Historically, it’s rare for companies to get less than 90% support on these votes, Johnson says, but growing scrutiny of compensation practices is part of a broader trend.
“The pandemic shifted public sentiment to at least focus on this issue a bit more as the justice and fairness of it really came to light,” says Melissa Walton, a research associate at As You Sow supporting the Executive Compensation and Say on Climate programs. “Just consider how workers were treated and how much of their pay was at risk due to the pandemic, compared to CEOs getting all this protection.”
Growing worker dissatisfaction
Pent-up anger over the pay gap has been growing for years, but that sentiment might now be tipping over to investors. Across the country, workers are organizing labor unions to fight for greater pay while others quit their jobs to find better pay elsewhere. This “Great Resignation” of workers saw more than 4 million quits during April 2021 alone. Meanwhile, politicians from both parties want to crack down on the imbalance.

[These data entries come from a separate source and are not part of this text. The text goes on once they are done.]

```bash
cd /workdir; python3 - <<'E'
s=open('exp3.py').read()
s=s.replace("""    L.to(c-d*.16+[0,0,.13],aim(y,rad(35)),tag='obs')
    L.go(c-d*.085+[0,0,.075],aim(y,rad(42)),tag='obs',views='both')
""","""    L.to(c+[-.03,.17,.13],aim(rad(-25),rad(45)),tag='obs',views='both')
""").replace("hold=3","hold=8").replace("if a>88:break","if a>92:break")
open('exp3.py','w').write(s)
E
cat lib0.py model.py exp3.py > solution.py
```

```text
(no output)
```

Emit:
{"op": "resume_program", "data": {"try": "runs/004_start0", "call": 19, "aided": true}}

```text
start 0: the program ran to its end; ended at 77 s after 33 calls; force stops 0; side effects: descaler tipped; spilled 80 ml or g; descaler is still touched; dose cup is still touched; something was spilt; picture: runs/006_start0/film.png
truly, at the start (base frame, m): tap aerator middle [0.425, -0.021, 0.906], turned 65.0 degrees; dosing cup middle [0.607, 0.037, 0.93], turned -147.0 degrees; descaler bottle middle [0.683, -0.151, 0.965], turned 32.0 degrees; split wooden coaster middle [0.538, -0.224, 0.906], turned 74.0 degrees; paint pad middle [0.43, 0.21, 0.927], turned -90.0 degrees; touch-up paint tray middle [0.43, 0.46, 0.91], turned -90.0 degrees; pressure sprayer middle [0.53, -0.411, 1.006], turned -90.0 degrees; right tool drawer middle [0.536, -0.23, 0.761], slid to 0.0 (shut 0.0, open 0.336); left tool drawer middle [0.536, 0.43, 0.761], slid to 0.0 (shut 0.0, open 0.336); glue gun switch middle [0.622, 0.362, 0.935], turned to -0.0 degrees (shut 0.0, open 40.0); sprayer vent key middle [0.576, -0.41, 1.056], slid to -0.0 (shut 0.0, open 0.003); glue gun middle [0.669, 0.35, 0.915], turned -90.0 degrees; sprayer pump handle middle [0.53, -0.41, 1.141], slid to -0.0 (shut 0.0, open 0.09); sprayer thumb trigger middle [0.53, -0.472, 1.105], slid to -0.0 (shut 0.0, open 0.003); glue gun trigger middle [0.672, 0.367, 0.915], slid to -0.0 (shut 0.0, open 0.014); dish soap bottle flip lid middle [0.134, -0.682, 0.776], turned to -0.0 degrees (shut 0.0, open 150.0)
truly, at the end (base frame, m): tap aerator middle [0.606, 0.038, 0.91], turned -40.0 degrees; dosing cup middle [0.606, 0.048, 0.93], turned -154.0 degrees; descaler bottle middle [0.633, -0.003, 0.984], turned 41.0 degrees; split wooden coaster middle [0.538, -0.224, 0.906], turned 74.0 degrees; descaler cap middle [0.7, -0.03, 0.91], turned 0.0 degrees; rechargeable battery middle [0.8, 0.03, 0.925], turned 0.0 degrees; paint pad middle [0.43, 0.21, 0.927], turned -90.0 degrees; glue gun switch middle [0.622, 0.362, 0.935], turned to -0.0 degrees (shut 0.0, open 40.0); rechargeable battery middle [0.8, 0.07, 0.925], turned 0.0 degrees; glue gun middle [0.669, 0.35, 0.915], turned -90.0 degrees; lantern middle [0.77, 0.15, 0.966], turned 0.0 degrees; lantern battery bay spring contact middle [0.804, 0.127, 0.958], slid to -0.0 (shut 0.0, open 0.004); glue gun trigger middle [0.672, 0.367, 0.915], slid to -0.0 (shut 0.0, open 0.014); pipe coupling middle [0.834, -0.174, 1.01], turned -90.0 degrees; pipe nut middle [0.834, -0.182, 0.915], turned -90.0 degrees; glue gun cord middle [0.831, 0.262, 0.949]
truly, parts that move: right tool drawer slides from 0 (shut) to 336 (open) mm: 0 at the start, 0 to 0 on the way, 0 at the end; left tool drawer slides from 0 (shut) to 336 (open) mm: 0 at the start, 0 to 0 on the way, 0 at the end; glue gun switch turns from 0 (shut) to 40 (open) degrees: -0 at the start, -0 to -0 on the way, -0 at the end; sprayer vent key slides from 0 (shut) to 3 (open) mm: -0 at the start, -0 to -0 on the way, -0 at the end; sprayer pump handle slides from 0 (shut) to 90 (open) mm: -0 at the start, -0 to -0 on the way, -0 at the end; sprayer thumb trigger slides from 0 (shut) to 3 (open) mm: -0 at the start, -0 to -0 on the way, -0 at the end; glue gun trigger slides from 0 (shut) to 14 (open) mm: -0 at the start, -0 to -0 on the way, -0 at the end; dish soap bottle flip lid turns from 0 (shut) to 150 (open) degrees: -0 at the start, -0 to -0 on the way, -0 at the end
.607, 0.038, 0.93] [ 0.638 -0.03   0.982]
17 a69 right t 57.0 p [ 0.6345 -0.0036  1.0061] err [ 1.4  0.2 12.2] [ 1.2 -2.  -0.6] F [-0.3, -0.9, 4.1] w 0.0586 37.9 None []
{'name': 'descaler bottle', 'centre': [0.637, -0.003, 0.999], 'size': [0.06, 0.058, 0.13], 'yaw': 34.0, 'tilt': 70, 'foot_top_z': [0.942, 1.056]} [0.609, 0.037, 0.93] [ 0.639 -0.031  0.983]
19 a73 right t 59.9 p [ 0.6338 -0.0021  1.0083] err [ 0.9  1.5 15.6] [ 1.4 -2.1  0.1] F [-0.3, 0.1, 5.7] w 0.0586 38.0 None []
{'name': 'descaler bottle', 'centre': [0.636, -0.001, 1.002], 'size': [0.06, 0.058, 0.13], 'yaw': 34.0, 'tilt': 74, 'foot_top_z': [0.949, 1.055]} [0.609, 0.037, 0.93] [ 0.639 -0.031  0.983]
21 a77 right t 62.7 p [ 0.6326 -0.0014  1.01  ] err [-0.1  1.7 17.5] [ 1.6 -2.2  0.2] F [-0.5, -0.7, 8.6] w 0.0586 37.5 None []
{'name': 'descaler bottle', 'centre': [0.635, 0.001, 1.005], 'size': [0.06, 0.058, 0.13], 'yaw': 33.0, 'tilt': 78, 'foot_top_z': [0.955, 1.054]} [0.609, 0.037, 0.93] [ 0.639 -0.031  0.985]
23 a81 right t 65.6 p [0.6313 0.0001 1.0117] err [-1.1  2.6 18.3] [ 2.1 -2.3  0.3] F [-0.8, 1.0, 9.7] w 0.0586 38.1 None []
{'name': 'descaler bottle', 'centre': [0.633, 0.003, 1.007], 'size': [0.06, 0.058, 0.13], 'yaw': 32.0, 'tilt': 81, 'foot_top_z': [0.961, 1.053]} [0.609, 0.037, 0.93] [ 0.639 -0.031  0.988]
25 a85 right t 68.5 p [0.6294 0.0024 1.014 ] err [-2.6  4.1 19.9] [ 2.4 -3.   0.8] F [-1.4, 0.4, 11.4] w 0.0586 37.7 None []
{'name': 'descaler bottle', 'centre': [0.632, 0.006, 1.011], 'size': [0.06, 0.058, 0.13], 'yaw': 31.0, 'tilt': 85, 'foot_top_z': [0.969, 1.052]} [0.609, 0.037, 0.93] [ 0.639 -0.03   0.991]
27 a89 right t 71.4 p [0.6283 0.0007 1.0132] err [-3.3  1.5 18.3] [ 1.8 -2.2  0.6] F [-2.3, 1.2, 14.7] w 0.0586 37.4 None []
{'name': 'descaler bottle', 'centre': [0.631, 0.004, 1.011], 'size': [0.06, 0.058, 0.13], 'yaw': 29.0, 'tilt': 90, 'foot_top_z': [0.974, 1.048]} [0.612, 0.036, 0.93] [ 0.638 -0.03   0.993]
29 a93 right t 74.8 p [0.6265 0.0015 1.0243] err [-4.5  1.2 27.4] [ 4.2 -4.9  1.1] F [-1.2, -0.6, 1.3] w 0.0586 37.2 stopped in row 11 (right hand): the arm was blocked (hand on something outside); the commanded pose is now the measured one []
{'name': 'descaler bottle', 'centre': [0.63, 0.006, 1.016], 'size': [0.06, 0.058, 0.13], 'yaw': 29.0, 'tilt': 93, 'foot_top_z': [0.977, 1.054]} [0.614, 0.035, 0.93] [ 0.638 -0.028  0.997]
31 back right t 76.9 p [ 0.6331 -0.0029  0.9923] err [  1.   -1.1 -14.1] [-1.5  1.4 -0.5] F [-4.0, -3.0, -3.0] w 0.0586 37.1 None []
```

Earlier this week, the Institute for Policy Studies issued a report on the 300 publicly traded companies with the lowest median worker pay. Among those companies, the average CEO earned 670 times the annual pay of the average worker in 2021. The highest paid chief executives in IPS’s sample were Amazon CEO Andy Jassy, who made $212.7 million last year (or 6,474 times the $32,855 take-home pay of Amazon’s typical worker); Estee Lauder CEO Fabrizio Freda, whose 2021 compensation was $66.0 million (or 1,965 times more than the company paid its typical employee); and Penn National Gaming CEO Jay Snowden, who received a $65.9 million payout (or 1,942 times the company’s median pay).
But even when regular workers do get a pay raise, it looks minuscule compared to the kinds of bonuses and awards CEOs are getting. “They’re certainly not keeping pace with inflation,” Johnson says. “There’s a disconnect between a CEO getting a 9% raise while the broader population—the rank-and-file employees—likely didn’t get this 9% raise in their paycheck.”
Greater attention to the pay gap from investors could put pressure on companies to increase worker pay, though there is no indication that this is happening. Poor showings in a say-on-pay vote most often prompts a company’s board to remove their compensation committee members or restructure pay packages. This can in turn lead to “peer benchmarking,” when companies begin evaluating their proposed salaries against other companies, Walton says, but might not have large-scale, industry-wide effects on CEO pay.
“Executives traditionally have played a large role in bringing in board members, picking those who are more likely to be polite and acquiescent,” Weaver says. “For a long period of time, there wasn’t enough attention given to the way CEO pay was creeping up.”
But early results of say-on-pay votes indicate that more people are balking at the amount of money CEOs take home.
“Too much of being a CEO has become an entitlement,” says Weaver. “It’s supposed to be performance-based but in reality it’s treated like an entitlement.”